2.12 – The guardian

20h40 GMT Georgetown Washington DC« Bonjour Dieu, c’est moi, Bud Roberts ; vous allez penser que je viens vous parler seulement quand ça ne va pas mais j’ai un problème en ce moment ; je passe un examen final dans 5 heures et je n’ai pas du tout travaillé… si vous pouvez faire quelque chose pour moi…

Bud, agenouillé devant l’autel de l’église, dans la pénombre, s’interrompt dans sa prière en entendant un hélicoptère au-dessus de sa tête. Un homme affolé se réfugie précipitamment à l’intérieur, armé d’un pistolet, il se parle à lui-même : « il fallait que je le tue…, je ne pouvais pas faire autrement….Attention ! Couchez-vous !… » et il découvre Bud.

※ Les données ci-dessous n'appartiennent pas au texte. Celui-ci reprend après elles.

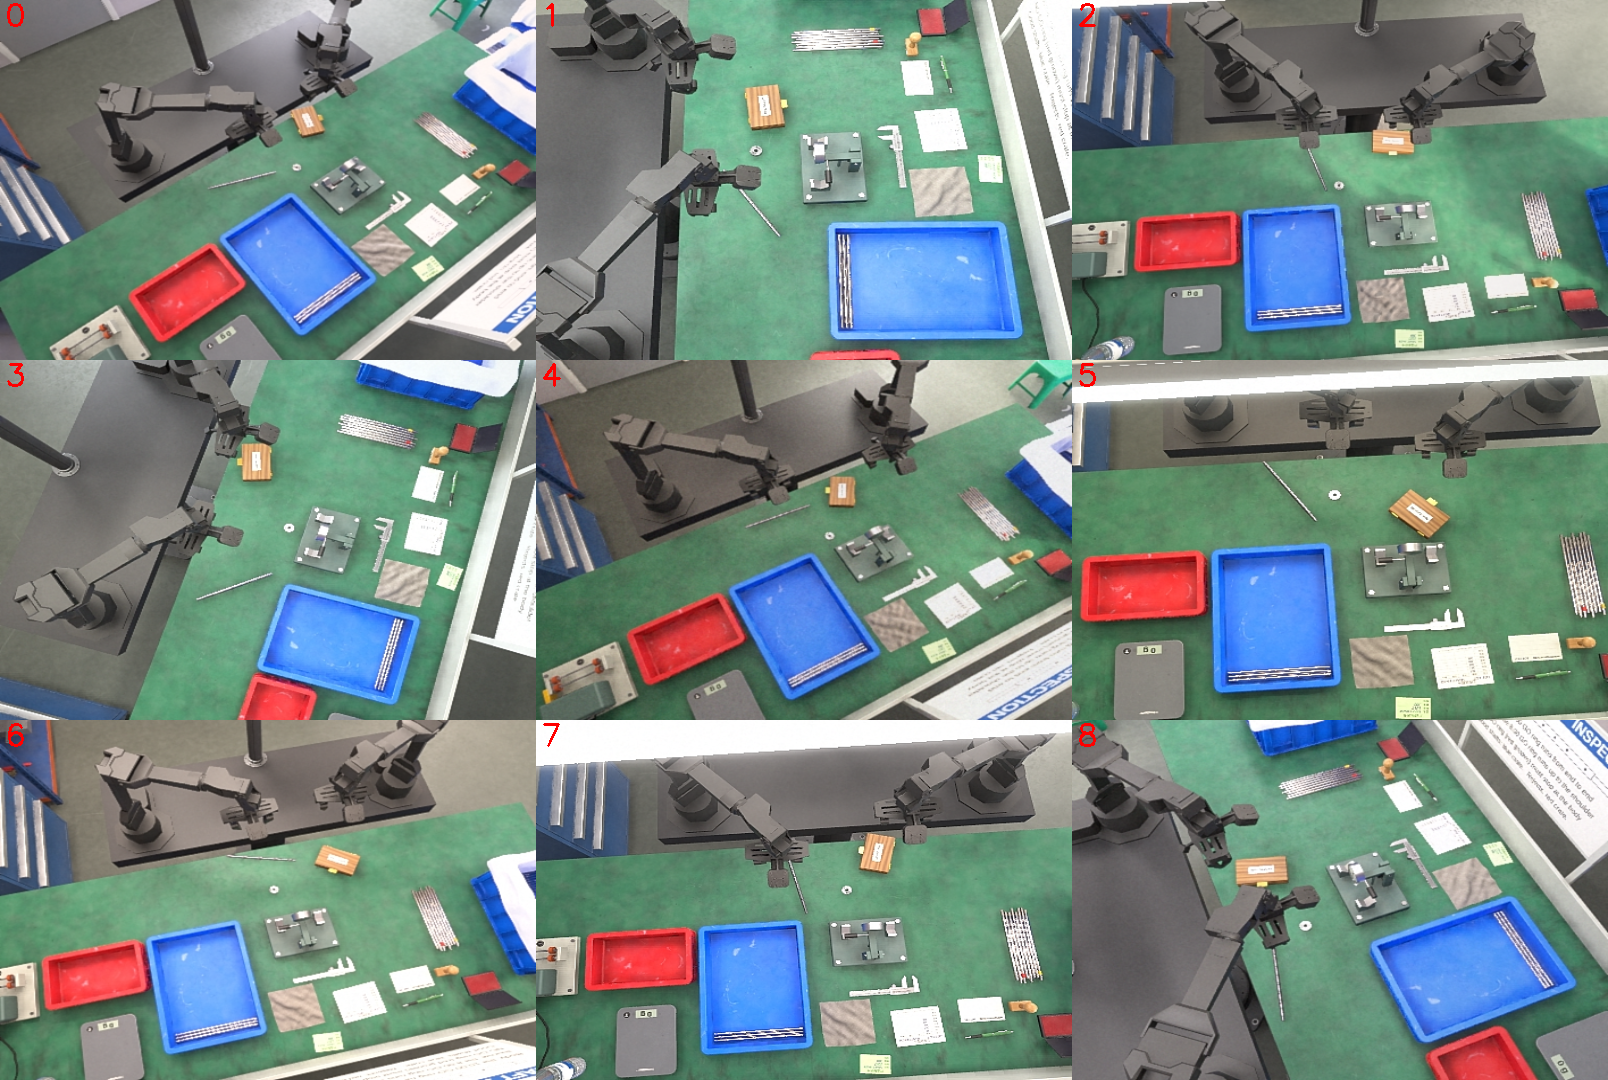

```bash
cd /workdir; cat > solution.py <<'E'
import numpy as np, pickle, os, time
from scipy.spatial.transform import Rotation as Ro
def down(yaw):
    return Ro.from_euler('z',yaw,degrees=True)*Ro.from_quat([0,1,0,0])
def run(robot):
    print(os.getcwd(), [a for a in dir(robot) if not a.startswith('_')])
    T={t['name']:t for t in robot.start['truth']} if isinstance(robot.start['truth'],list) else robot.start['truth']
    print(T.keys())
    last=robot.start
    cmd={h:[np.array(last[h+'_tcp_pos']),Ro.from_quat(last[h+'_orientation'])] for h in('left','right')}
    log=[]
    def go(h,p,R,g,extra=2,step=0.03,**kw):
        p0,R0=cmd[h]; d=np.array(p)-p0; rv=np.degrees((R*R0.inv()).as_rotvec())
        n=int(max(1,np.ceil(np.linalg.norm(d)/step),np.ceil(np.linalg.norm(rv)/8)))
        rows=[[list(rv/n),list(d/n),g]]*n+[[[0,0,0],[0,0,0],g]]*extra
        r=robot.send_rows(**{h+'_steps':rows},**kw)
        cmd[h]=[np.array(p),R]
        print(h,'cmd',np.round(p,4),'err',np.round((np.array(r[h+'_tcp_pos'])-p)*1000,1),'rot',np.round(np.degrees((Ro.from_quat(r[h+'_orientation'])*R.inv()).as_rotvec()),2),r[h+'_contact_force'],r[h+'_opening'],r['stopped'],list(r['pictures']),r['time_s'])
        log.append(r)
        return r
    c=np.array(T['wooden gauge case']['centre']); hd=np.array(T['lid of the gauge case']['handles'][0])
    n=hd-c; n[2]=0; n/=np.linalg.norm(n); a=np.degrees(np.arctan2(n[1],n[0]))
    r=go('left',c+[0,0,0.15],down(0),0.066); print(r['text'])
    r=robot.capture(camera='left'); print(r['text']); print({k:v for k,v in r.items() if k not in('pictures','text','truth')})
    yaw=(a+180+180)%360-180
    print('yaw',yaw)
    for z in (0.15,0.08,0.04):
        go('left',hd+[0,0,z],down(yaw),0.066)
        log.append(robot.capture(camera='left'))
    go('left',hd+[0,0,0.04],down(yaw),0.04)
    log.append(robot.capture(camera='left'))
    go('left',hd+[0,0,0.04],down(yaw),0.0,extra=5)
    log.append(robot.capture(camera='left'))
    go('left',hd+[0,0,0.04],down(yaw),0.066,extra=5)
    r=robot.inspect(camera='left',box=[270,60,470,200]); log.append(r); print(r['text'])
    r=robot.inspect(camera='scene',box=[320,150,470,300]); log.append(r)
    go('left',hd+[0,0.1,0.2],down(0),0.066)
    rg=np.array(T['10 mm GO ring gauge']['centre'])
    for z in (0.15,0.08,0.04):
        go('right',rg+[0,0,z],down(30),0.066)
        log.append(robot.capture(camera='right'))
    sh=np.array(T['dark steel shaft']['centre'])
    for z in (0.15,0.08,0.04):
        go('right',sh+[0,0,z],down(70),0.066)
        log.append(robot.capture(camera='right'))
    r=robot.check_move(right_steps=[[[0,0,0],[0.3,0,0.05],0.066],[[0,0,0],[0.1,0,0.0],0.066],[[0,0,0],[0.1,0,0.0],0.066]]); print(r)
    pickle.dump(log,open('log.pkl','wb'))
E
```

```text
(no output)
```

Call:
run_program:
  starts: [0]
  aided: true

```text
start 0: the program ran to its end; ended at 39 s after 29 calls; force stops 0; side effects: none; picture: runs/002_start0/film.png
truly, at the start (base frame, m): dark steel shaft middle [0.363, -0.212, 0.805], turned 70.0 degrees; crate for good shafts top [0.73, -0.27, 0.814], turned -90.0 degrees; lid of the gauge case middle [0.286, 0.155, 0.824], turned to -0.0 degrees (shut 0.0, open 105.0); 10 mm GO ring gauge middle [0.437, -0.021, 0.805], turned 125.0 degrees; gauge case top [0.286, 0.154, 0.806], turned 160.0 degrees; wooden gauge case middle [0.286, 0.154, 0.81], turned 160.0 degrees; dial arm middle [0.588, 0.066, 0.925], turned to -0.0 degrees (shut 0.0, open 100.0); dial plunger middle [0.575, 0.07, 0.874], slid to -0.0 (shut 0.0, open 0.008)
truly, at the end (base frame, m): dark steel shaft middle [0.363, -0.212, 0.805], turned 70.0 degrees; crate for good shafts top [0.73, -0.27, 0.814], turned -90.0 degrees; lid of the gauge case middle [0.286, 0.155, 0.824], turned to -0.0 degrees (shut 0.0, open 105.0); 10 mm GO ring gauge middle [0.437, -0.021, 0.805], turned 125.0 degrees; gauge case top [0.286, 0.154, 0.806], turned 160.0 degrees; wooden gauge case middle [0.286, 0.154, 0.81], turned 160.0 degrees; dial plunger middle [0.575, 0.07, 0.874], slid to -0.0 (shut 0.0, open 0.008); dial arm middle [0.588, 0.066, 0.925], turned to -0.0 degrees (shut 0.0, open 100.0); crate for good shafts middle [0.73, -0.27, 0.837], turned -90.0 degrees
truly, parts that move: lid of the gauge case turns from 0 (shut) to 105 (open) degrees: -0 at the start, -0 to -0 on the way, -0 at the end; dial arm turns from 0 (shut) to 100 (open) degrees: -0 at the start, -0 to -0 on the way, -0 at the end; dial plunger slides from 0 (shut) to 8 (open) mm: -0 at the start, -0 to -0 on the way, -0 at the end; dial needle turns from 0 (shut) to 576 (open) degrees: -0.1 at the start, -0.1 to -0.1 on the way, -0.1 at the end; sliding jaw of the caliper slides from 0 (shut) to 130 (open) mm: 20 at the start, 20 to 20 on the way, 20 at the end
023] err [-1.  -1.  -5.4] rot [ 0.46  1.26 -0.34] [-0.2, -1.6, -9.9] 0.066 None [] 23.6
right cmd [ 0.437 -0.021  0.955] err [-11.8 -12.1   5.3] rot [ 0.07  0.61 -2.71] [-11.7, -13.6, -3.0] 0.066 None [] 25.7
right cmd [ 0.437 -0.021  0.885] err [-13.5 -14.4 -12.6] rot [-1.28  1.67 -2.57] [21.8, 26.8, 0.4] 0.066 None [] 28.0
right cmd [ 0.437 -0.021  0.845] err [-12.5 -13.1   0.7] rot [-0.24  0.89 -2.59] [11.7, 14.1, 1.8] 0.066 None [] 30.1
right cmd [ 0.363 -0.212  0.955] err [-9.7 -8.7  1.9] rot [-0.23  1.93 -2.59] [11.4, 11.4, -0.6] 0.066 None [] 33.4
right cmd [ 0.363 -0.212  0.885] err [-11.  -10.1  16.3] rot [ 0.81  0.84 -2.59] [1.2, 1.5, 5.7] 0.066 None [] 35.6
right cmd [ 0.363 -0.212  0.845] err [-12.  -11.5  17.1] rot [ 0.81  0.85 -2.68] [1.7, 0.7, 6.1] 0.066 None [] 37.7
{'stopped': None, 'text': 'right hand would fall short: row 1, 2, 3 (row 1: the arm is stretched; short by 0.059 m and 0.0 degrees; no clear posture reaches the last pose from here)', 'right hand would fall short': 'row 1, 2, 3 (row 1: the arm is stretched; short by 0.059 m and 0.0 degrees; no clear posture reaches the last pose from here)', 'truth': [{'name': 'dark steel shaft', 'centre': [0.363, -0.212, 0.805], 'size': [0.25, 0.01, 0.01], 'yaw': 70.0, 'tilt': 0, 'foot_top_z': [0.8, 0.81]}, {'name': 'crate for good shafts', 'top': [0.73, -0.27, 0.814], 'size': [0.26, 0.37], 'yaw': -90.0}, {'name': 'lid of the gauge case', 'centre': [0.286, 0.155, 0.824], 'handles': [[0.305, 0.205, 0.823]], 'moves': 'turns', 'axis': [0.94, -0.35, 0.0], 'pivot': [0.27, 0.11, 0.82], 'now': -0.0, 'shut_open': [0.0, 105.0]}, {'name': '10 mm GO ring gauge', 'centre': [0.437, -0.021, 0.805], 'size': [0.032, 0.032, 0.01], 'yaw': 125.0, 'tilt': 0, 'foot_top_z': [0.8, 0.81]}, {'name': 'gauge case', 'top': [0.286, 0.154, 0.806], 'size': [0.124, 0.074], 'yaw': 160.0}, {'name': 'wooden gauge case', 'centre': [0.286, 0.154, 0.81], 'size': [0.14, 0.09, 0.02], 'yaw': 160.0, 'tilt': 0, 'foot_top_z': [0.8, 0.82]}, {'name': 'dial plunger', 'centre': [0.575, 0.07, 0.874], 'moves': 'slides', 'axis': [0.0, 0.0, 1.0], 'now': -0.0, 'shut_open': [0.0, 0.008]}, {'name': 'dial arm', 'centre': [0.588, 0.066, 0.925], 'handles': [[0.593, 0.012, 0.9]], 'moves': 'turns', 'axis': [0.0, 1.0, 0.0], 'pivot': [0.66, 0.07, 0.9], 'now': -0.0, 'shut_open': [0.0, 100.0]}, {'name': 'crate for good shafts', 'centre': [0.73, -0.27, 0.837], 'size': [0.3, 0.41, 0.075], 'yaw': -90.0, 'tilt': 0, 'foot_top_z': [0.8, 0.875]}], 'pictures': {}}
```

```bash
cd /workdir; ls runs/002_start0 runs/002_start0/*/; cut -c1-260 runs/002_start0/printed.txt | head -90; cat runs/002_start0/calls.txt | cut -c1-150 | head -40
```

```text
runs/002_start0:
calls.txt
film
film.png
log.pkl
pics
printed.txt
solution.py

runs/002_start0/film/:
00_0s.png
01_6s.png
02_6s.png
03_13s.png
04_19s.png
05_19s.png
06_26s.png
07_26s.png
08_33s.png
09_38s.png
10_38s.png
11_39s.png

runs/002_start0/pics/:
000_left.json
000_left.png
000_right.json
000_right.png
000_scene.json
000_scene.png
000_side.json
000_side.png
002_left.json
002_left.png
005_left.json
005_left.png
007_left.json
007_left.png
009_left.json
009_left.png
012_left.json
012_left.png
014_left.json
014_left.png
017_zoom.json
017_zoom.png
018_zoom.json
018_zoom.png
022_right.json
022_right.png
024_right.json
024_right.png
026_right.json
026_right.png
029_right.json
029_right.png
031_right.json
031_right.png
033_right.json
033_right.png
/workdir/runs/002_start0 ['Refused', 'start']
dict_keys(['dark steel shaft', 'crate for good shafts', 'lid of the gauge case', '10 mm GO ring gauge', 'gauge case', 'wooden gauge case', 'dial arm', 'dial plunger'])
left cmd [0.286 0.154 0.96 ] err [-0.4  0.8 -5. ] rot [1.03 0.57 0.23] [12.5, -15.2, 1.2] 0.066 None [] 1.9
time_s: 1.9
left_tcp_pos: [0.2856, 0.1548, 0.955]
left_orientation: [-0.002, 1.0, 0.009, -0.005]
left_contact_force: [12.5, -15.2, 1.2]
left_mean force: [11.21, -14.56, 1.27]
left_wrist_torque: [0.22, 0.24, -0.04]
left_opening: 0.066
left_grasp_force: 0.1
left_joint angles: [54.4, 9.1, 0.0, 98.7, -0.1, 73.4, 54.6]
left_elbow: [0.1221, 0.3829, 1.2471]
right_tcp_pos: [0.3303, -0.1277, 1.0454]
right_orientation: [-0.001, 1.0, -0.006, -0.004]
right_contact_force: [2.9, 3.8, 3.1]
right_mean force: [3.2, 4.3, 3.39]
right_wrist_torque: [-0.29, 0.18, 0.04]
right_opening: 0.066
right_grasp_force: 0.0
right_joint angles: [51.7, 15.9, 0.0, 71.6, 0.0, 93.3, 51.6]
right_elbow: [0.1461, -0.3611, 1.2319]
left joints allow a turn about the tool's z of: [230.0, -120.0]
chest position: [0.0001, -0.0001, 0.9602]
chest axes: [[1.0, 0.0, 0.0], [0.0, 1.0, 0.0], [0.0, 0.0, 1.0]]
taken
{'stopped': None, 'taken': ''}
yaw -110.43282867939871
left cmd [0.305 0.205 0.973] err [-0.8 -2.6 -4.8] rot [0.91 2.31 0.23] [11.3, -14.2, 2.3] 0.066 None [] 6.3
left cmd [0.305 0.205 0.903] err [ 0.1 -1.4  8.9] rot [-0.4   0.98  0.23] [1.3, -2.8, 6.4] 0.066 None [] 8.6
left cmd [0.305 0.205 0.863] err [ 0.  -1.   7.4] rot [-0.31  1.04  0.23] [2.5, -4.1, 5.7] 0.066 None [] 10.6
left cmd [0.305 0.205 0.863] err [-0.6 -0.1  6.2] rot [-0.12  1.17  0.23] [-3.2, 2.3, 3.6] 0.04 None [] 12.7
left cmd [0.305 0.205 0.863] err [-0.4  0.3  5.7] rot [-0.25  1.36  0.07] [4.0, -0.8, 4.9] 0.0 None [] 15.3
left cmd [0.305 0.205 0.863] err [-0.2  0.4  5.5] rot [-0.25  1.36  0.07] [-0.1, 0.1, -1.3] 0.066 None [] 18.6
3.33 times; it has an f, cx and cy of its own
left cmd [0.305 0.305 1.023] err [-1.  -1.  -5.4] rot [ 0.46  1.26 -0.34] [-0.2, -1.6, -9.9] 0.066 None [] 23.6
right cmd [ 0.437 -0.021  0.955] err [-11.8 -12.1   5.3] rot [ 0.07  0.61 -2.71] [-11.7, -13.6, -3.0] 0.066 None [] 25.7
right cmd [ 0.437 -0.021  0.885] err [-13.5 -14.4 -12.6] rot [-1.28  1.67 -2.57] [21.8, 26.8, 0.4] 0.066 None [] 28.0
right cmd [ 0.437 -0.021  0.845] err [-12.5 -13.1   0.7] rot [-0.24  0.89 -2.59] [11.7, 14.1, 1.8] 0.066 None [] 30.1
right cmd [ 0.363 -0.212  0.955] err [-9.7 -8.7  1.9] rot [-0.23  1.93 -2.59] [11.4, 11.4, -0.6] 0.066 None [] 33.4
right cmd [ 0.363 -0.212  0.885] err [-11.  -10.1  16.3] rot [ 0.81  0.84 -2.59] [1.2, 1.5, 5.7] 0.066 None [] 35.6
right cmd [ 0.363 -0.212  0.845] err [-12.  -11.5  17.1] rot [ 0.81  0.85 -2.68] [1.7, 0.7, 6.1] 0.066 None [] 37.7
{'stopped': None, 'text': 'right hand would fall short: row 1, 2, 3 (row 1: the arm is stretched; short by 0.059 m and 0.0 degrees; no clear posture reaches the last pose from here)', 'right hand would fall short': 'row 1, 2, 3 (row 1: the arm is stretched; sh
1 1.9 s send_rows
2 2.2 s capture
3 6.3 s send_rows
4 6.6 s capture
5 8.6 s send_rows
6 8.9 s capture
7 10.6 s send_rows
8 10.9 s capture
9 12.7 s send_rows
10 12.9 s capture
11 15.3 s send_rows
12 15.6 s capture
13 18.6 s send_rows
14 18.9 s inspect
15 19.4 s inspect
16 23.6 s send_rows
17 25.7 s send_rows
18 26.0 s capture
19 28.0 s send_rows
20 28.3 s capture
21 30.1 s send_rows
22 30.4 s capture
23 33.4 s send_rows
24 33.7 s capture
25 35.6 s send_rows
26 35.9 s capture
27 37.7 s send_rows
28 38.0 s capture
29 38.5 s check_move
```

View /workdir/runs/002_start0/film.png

Au Jag, Harm debout dans son bureau parle à voix haute : « Je vous rappelle qu’un doute raisonnable est un doute bien fondé… » et Mac qui passe devant, s’arrête et rit

– Des théories non fondées comme celle-ci n’ont pas de place dans votre plaidoirie, croyez-moi ! Vous allez devoir chercher votre argumentation ailleurs, Harm !

– Asseyez-vous, j’ai besoin d’un auditoire…

– Merci, je viens juste de terminer ma sieste, Harm !

C’est alors que Harm reçoit un appel de Bud :

– Je suis retenu à l’intérieur de l’Eglise Notre Dame des Anges ; la personne en question est armée, je lui ai dit que j’allais demander de l’aide au Quartier Général ; non, je ne suis pas menacé ; nous sommes complètement cernés ; on n’est que deux à l’intérieur mais dehors ils ne doivent pas savoir combien on est !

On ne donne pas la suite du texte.